By Karl Denninger
“There was massively too much leverage within the financial system,” Breeden said at a Bloomberg Link Boards & Risk Conference in Washington yesterday.
And who asked for that “massively too much leverage”?
Hank Paulson, who was subsequently promoted to Treasury Secretary and was thus able to cash out his entire position in Goldman Sachs without paying a nickel of tax, and did so “just in time” to avoid the impact of the meltdown.
“Regulators had the authority to control that and eliminate it. We can keep passing laws, but if the regulators don’t have the backbone to enforce the rules and to be realistic, then that’s a different problem.”
Regulators have acted in collusion with the “regulated” to lie – an act that on its face meets the definition of “bank fraud”, specifically in the case of IndyMac which was allegedly (according to the OTS’ OIG report) backdating deposits with knowledge of OTS examiners.
What’s even worse is that those same examiners were employed during the S&L crisis by the government and did the same thing then.
We have a literal thirty year history of “regulators” not only not regulating but being in bed with (in some cases literally) the regulated and conspiring with them to break black-letter laws and regulations.
Regulators need to have the courage to make banks smaller, and less profitable, Breeden said.
The law needs to be changed to:
Provide for criminal sanctions against regulators who fail to regulate and
The same problem is why we have a spewing oil well in the Gulf. MMS rubber-stamped well changes without engineering justification, which proved to be the proximate cause of the well control failure. MMS’ job is to regulate, and instead they were polishing the knobs of BP executives who wanted a “faster and cheaper” solution to an engineering problem – irrespective of the fact that it was both less safe and, if the testimony yesterday is to be believed, in violation of good engineering standards for what was being done.
MMS approved the permit changes anyway.
This is no different than Greenspan retroactively lobbying to make legal a merger he approved knowing it was against the law, with that retroactive approval coming in the form of Gramm-Leach-Bliley and the destruction of the Glass-Steagall act.

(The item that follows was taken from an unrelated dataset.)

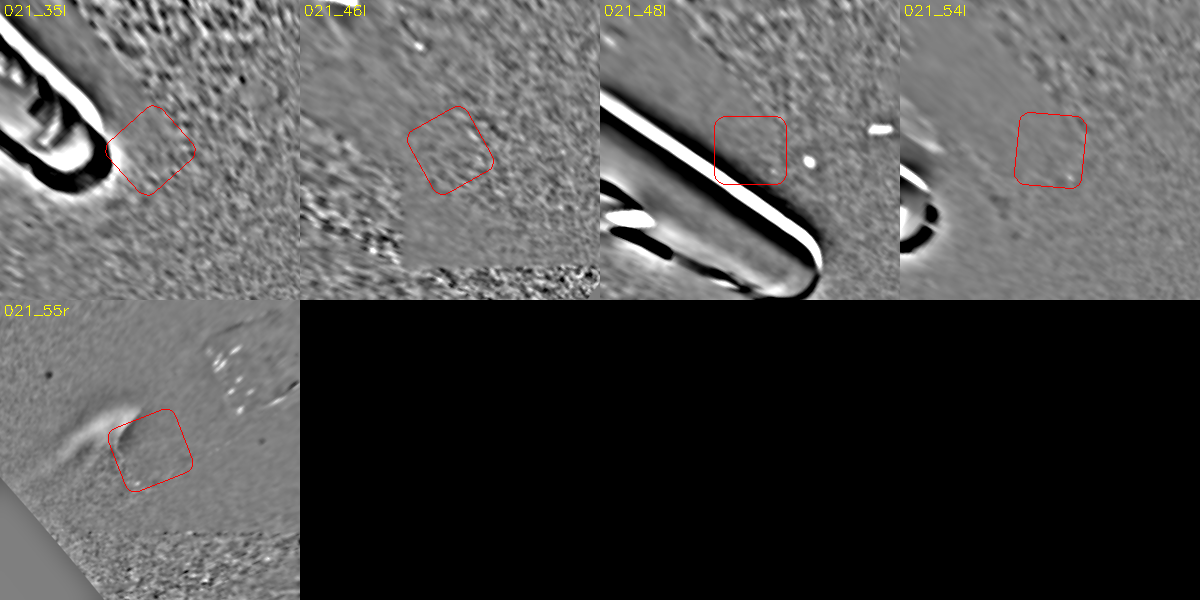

It is no different than Hank Paulson going to the SEC and “asking” for the leverage limits to be removed from investment banks.
It is no different than the SEC and FBI refusing to investigate and prosecute massive securities and bank fraud in securitization markets. Specifically, hundreds of billions of dollars in paper was sold claiming that every mortgage was taken with a good recordable deed held in trust, in when in fact many of them were endorsed in blank which is unlawful to hold in a trust in most states, including the states where most of those securitizations are filed!
It is no different from OTS conspiring actively with IndyMac bank executives to backdate deposits, thereby making the bank’s balance sheet look healthier than it really was.
And it is no different than Tim Geithner, Congress and others threatening FASB to force them to allow banks to literally lie about current values of assets – that is, to claim “value” that does not, at present, exist.
The economic mess we are in now is not an accident, just as the BP blowout was not an accident.
Both occurred due to the willful and intentional misconduct of public officials who are immunized from prosecution and civil suit as a consequence of being government employees and despite now having the consequences of such failure in our faces we the people continue to refuse to demand that both sanction and a private right of recovery against said agencies and individuals be written into these regulatory statutes right now.
Until this changes there will be no effective “reform.”